Comparison of basophil activation tests using CD63 or CD203c expression in patients with insect venom allergy.
ABSTRACT Flow cytometric basophil activation tests have been developed as cellular tests for in vitro diagnosis of IgE-mediated reactions. Different activation markers (CD63 or CD203c) with distinct ways of regulation have been used after stimulation with various allergens.
It was the aim of the present study to compare basophil activation tests by measuring both CD63 and CD203c upregulation in patients with insect venom allergy.

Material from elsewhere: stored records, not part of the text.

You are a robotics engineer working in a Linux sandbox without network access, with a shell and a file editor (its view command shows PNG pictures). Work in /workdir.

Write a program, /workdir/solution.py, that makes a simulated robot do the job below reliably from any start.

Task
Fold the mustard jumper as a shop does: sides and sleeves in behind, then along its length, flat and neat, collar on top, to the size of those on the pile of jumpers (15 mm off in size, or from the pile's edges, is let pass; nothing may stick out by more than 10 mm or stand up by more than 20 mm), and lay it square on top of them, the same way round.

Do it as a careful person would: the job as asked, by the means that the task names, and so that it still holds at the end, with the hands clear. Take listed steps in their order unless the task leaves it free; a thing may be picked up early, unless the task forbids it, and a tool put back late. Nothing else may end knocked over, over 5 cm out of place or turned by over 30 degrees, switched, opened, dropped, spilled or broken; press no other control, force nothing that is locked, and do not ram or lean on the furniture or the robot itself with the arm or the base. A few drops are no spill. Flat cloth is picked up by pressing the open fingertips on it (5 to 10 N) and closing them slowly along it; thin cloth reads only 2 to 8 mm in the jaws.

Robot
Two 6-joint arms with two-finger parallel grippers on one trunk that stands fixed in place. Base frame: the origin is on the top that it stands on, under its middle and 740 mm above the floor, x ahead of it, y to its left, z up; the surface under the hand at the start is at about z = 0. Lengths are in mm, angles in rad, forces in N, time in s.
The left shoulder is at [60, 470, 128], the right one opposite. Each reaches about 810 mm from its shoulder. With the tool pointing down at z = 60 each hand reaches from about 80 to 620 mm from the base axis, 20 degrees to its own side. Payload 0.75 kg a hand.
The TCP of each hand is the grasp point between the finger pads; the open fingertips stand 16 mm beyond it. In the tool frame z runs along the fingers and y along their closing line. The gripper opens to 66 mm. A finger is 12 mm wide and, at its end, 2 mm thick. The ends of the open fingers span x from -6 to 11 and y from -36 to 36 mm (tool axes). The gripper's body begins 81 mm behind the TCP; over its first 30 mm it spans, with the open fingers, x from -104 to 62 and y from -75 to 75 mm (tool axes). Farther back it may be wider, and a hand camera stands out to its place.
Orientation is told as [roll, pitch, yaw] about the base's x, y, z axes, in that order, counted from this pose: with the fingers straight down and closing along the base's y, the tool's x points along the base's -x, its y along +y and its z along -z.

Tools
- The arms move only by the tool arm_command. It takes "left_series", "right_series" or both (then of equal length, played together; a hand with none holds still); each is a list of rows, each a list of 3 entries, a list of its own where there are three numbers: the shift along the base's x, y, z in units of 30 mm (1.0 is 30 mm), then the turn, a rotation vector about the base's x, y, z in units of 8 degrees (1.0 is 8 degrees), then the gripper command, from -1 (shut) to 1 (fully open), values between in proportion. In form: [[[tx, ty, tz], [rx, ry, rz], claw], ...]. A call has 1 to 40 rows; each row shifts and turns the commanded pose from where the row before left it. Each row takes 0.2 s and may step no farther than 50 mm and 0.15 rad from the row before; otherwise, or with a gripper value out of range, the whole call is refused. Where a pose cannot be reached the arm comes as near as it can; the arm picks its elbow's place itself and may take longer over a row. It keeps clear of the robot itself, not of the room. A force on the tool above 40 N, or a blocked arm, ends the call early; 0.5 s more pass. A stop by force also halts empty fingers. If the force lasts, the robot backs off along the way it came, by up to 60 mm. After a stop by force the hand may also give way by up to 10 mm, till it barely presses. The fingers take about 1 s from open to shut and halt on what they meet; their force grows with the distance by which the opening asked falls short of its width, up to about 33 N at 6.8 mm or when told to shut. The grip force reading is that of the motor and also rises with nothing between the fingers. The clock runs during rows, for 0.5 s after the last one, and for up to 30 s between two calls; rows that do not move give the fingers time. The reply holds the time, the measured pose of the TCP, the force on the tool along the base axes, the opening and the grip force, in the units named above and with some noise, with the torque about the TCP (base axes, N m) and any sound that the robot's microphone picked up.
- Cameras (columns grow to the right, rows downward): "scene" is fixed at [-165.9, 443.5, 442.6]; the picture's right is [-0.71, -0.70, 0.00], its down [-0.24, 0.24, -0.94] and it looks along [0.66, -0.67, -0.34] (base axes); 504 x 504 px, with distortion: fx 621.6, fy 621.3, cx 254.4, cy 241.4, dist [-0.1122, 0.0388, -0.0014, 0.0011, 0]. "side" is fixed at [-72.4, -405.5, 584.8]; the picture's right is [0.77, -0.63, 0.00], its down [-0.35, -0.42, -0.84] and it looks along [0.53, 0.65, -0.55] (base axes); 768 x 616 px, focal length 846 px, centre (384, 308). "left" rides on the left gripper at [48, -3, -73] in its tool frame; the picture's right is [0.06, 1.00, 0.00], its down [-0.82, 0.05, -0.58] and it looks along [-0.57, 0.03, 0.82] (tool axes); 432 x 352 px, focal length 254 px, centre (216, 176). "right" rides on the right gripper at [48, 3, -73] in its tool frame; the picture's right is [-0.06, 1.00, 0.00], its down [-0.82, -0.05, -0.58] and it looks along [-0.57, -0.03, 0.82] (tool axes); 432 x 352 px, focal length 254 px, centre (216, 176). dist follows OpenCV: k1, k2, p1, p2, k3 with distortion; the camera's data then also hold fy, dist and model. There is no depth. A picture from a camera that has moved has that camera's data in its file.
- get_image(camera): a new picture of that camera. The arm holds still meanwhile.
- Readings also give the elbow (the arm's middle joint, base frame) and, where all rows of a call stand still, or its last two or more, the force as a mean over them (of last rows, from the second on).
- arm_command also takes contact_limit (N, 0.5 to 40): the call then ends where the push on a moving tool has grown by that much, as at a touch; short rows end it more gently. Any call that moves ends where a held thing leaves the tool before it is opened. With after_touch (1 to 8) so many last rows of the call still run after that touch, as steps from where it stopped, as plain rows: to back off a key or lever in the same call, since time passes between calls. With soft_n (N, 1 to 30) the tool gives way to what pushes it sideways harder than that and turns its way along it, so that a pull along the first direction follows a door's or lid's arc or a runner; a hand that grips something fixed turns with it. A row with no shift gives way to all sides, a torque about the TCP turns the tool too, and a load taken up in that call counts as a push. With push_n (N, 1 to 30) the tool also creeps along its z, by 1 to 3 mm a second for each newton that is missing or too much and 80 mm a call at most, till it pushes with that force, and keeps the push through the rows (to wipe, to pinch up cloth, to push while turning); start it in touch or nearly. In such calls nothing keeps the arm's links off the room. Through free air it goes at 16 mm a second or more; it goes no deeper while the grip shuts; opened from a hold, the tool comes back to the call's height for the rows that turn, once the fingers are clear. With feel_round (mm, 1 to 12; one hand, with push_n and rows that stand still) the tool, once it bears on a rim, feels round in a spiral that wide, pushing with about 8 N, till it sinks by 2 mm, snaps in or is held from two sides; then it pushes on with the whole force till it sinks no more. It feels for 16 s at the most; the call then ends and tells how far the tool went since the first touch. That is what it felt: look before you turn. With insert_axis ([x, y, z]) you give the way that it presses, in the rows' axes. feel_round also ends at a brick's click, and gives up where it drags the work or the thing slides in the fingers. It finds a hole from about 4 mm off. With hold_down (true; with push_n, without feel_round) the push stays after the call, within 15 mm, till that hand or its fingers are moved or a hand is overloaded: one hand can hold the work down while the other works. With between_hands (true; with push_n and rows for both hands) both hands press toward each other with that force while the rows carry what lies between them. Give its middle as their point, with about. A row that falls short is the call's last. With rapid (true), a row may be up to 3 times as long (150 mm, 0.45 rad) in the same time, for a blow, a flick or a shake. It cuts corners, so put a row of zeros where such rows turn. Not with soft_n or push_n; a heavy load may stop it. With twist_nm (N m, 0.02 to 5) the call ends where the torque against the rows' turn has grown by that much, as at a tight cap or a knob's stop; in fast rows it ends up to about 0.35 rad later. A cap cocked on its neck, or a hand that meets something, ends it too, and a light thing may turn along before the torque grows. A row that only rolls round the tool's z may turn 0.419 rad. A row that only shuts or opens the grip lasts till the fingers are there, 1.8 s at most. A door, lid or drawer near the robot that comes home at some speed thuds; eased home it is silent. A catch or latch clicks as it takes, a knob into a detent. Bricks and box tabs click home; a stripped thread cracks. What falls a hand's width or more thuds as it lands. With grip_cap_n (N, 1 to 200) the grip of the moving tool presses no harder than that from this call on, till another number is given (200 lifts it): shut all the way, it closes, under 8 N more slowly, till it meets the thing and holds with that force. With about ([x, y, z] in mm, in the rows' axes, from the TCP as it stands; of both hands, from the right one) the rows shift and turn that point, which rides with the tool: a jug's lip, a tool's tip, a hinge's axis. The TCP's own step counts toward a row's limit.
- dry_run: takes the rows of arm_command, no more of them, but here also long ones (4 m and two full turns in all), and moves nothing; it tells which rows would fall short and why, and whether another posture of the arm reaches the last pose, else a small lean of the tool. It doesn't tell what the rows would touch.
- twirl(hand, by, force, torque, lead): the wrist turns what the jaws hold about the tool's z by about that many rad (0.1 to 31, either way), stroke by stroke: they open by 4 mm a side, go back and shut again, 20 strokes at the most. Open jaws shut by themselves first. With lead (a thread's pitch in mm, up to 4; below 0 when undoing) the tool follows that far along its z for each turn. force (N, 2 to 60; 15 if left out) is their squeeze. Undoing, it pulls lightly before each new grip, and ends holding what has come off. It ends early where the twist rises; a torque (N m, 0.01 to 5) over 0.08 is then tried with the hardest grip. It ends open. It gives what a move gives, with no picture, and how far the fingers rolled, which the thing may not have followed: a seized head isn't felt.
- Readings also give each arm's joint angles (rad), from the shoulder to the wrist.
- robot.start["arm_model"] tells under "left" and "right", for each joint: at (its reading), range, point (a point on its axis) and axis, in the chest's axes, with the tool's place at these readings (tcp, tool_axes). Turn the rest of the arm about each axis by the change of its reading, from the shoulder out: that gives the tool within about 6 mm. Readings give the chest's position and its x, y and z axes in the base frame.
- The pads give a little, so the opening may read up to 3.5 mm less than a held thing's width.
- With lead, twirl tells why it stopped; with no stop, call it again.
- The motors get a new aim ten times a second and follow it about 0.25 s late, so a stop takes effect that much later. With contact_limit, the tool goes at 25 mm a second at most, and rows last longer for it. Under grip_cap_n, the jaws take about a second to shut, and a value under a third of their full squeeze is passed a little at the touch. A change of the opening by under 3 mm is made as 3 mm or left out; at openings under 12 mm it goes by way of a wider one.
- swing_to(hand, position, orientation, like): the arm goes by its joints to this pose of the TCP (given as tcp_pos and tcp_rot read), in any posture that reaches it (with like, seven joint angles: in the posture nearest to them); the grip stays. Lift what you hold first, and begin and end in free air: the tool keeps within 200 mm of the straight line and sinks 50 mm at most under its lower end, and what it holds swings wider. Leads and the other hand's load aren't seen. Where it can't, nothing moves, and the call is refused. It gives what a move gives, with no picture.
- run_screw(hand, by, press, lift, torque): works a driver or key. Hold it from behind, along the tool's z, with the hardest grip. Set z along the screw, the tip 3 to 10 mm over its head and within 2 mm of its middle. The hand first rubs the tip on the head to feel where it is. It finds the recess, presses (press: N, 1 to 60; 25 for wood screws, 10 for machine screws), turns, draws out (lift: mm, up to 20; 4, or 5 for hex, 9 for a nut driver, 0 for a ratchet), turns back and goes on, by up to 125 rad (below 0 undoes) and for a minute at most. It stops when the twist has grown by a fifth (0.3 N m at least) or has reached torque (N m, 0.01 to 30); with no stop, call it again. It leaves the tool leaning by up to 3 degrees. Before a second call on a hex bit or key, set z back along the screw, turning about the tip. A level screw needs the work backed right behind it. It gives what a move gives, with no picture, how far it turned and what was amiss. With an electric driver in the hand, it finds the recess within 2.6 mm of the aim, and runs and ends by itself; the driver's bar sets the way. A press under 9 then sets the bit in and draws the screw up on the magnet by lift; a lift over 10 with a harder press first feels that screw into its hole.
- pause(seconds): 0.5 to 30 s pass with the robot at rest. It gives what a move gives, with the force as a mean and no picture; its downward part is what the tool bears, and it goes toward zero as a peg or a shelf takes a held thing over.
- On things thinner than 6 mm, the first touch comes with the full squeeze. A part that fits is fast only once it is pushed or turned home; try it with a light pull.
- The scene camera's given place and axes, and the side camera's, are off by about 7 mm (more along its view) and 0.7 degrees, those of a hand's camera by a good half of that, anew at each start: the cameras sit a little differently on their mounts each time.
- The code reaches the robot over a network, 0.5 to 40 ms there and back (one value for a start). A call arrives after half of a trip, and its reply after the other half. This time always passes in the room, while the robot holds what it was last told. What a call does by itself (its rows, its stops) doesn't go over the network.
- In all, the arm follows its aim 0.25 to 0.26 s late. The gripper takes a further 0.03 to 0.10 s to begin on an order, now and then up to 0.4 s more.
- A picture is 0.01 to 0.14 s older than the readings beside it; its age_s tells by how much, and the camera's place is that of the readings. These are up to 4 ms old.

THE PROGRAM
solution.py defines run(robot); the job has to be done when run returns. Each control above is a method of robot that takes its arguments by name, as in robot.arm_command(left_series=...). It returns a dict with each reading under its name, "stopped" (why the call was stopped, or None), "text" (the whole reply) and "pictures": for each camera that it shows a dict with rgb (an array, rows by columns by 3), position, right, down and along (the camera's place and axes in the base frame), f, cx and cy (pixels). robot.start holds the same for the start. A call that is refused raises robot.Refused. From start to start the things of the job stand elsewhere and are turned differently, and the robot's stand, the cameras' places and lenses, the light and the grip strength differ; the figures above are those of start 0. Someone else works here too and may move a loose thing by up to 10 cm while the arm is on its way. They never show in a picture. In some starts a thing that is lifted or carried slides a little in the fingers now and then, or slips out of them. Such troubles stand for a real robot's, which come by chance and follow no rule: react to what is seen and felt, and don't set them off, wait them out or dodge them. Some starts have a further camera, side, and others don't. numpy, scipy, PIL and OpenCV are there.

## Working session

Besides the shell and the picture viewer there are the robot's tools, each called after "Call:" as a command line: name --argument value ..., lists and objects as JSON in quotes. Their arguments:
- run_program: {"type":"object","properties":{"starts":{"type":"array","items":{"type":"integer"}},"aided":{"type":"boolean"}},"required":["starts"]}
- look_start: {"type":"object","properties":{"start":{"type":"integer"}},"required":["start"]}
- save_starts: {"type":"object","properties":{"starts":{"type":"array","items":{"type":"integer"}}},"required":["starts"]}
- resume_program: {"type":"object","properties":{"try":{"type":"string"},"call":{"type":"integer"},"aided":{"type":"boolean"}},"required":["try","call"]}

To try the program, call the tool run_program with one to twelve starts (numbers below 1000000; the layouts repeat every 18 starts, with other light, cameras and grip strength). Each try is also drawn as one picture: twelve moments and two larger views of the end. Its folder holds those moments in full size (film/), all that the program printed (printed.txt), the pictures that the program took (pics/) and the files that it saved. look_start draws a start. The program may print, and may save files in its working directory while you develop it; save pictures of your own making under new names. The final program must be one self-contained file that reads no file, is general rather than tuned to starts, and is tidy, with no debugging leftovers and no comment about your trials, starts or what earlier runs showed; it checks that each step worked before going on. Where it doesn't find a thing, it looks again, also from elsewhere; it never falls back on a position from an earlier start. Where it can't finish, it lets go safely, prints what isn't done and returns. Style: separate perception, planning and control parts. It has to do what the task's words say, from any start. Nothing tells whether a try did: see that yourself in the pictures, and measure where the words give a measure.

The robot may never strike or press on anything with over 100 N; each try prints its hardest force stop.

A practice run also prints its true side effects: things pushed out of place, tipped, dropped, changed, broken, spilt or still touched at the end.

43 patients with a history of insect venom anaphylaxis were examined. A careful allergy history was taken, and skin tests and determination of specific IgE-antibodies were performed. Basophil activation tests (BAT) using CD63 or CD203c expression were done after stimulation with different concentrations of bee and wasp venom extracts. 25 healthy subjects with negative history of insect venom allergy were studied as controls.
The CD203c protocol showed a slightly higher sensitivity than the CD63 protocol (97% vs. 89%) with regard to patients' history. The magnitude of basophil response was higher with CD203c in comparison to CD63 for both insect venoms. Specificity was 100% for the CD63 protocol and 89% for the CD203c protocol with regard to controls with negative history and negative RAST.
These results support the reliability of basophil activation tests using either CD63 or CD203c as cellular tests in the in vitro diagnosis of patients with bee or wasp venom allergy with a slightly higher sensitivity for the CD203c protocol.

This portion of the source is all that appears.